College of Law

UT Law students provide record 10,000+ hours of pro bono service

Posted May 23, 2016

Students at the University of Tennessee College of Law demonstrated true Volunteer spirit over the past year, performing more than 10,000 hours of pro bono legal service for charitable and nonprofit organizations.

Members of the college’s UT Pro Bono program performed a total of 10,057 hours of pro bono service during the 2015–2016 academic year. This year marks a new record for the organization, surpassing last year’s record of 8,764 pro bono hours.

Nearly half of the College of Law’s student body participates in UT Pro Bono, with 43 percent consistently serving during both the 2015–2016 and 2014–2015 academic years.

“Our students continue to impress me year after year with their increased dedication to pro bono legal service and helping those in need,” said Brad Morgan, coordinator of UT Pro Bono and the interim director of the college’s Bettye B. Lewis Career Center. “UT Law students are Volunteers in every sense of the word.”

Through their service, UT Pro Bono supported a variety of underrepresented groups, including the homeless, immigrants, children, military veterans, and even animals. Students also offered free income tax assistance to individuals meeting specific criteria.

A number of UT Pro Bono members also dedicated their spring break to providing legal service to a variety of organizations, including Court Appointed Special Advocates (CASA) for Children of East Tennessee, the disABILITY Resource Center of Knox County, La Paz Chattanooga, the Eastern Band of Cherokee Indians, and Vols for Vets.

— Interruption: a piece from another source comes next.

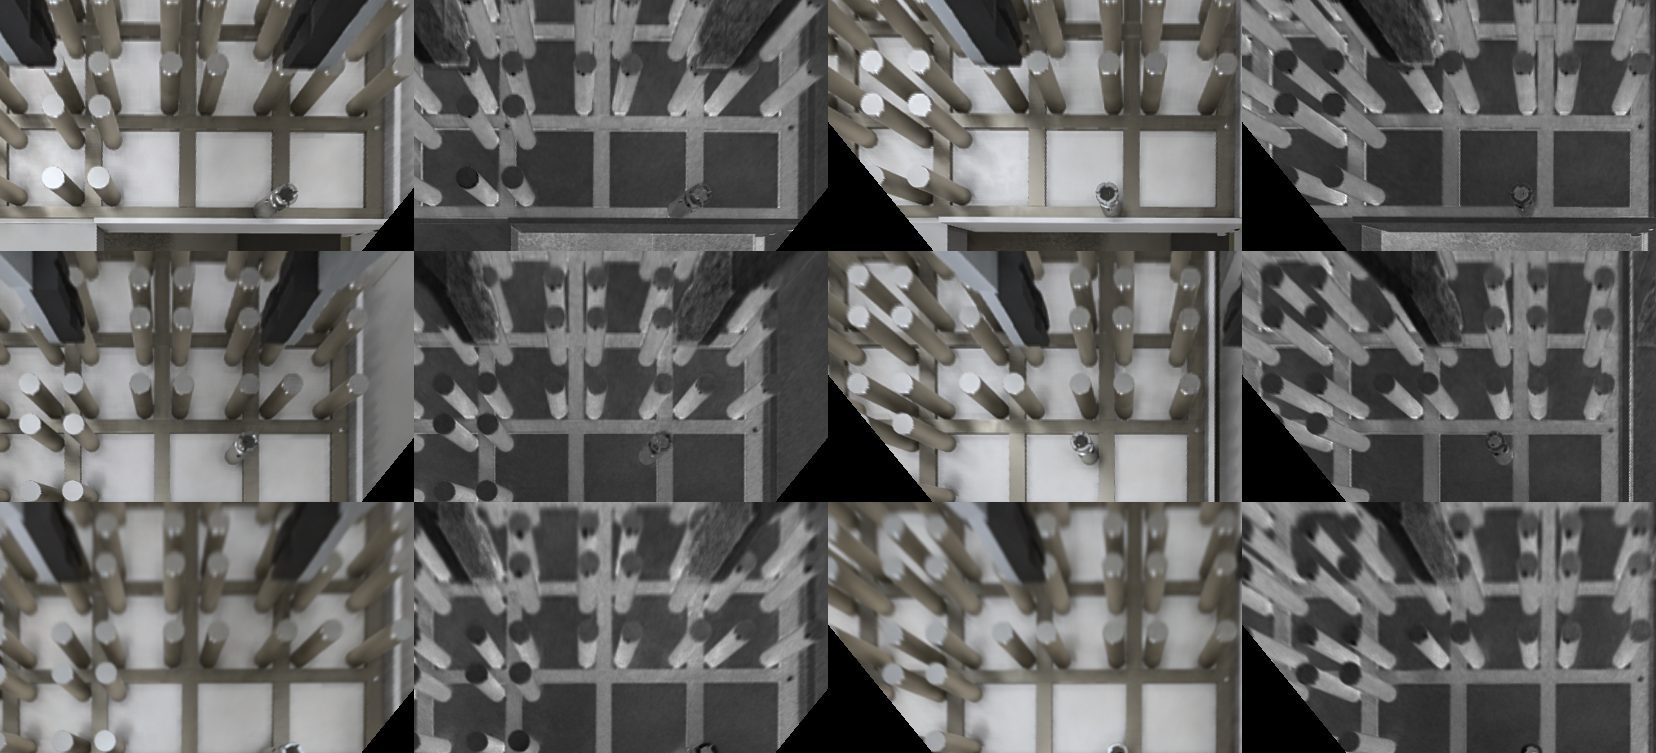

UT Pro Bono is one of a variety of practical and career training opportunities that the College of Law provides its students. UT Law is home to the nation’s longest-running legal clinic, which allows students to learn by representing clients in need and helping resolve legal disputes under faculty supervision. The college also offers a legal writing program, mentoring connections with alumni, leadership education, and a recently overhauled first-year curriculum that allows students to gain practical experience and prepare for their careers from day one.